Sidney. He pushed the cart toward the wild tobacco tree and stood there. Shoulders shaking. Crying. Then he scraped leaves and dirt into a pile near the fence. Trying to cover something near the wild tobacco tree.
Beto had told him the first night, “We can smoke this.” The leaves bitter and harsh.
Enrique pulled the .45 from the dash drawer. He aimed it out the open window.
Drive-by. That’s what Lafayette called it. Alfonso and Jazen riding past shooting at people they didn’t even have to look in the eye.
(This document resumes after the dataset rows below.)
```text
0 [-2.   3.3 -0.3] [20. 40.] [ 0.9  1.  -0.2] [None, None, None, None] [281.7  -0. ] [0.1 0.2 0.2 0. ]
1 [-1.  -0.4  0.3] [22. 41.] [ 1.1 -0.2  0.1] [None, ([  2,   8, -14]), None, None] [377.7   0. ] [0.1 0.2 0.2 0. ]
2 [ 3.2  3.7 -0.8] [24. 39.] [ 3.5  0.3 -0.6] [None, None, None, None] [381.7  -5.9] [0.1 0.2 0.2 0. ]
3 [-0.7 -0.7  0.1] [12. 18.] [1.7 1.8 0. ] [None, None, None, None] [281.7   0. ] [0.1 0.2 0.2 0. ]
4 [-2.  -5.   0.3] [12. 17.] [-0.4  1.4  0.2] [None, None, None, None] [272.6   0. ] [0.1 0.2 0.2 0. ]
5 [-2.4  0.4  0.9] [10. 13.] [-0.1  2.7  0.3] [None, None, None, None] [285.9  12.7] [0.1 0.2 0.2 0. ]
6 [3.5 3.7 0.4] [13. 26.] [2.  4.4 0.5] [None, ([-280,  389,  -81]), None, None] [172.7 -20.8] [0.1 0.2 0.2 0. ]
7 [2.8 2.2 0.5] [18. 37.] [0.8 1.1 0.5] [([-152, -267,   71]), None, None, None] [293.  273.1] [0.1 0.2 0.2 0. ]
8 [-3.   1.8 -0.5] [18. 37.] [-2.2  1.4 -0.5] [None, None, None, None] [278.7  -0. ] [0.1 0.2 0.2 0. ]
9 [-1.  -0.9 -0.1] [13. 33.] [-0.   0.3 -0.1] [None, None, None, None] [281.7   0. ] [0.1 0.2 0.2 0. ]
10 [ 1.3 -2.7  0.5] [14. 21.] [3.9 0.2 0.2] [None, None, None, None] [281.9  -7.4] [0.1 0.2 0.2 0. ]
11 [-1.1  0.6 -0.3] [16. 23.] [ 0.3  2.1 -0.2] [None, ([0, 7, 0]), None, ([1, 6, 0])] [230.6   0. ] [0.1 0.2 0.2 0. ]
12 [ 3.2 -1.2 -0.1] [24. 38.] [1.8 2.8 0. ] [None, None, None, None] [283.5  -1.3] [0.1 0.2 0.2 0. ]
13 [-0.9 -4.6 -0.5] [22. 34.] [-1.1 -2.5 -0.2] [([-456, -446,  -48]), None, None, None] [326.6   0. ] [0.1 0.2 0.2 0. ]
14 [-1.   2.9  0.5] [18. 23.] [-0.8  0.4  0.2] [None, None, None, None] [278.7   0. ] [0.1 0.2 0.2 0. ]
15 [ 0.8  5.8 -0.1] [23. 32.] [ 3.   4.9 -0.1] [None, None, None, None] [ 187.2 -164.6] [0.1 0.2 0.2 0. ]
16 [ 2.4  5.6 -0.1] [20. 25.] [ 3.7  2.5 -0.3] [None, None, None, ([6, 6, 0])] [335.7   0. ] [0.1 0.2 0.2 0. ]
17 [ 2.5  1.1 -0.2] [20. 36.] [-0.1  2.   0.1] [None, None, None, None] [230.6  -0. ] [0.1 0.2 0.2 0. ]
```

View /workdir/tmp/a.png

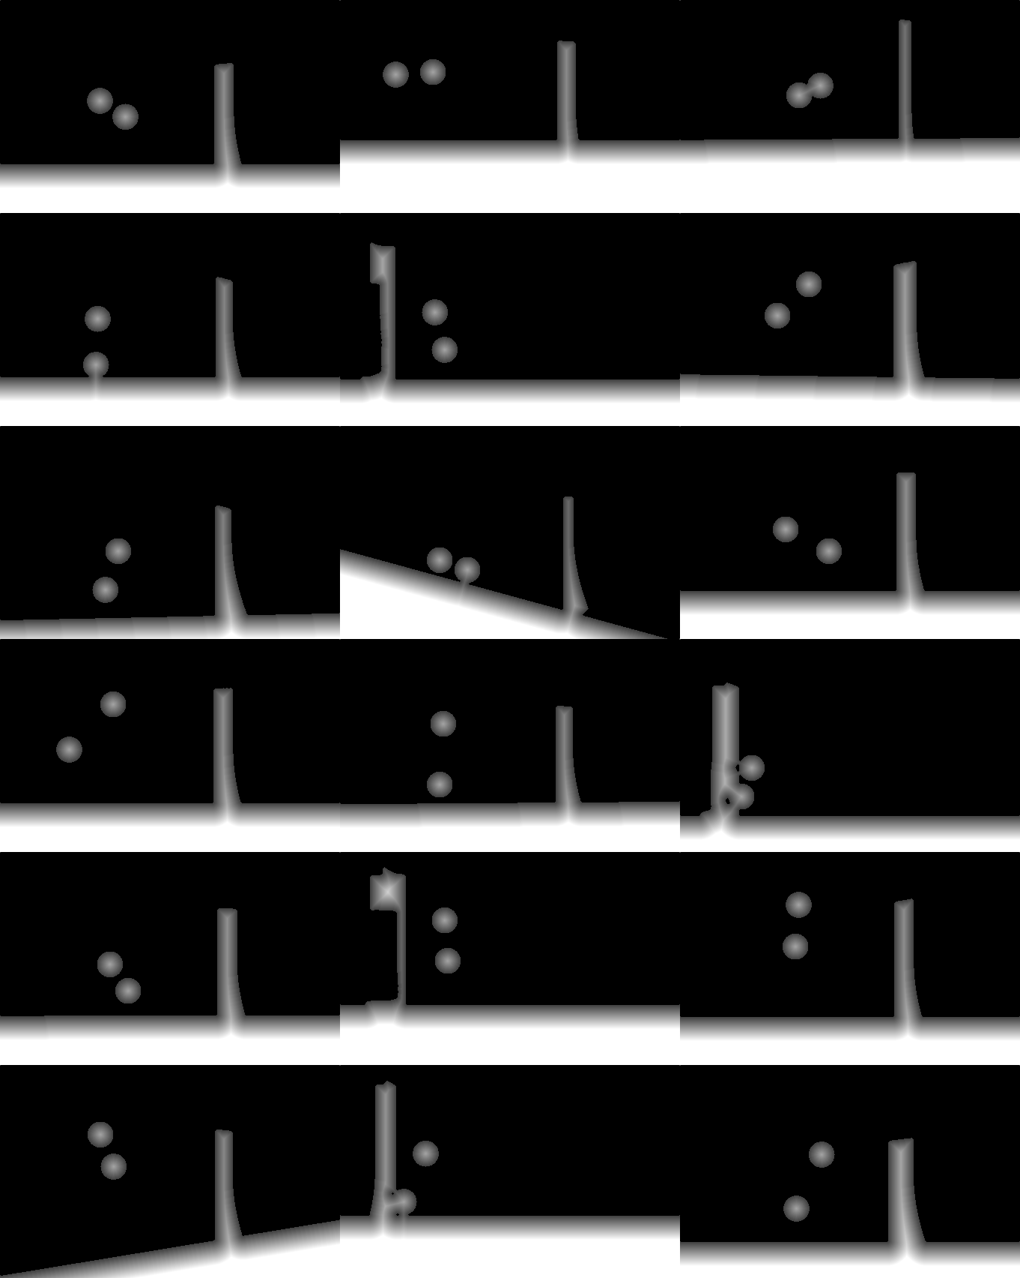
He got out and put the .45 in the waistband of his workpants. He crossed the street. Sidney had one hand on the cart handle and one holding the balled-up shirt like a blue cabbage.
“That the cart?”
Sidney’s face was smeared with wet. One drop on his bare chest. “Yeah. I left it behind the Sundown dumpster but that seemed wrong. Nowhere to put it. I can’t leave it here because it probably has my DNA or something.” He held up the shirt. “And this, too. I put it on a dead person.” He looked up at the sky like he was trying to hold in the water from his eyes.
“What you bury?”
“Vomit.”
Enrique looked at the pile of dirt. “Why you sick?”
“Cause she was dead!”
“You sick cause you kill her.” Enrique saw a glitter on the last knuckle of the smallest finger of Sidney’s left hand. A tiny flower ring. Glorette’s. “You the one.”
Sidney threw the shirt in the cart. “You know what? Just fuckin pop me! Yeah. Go head. My life ain’t worth shit right now anyway. Insurance for my kid if you pop me.”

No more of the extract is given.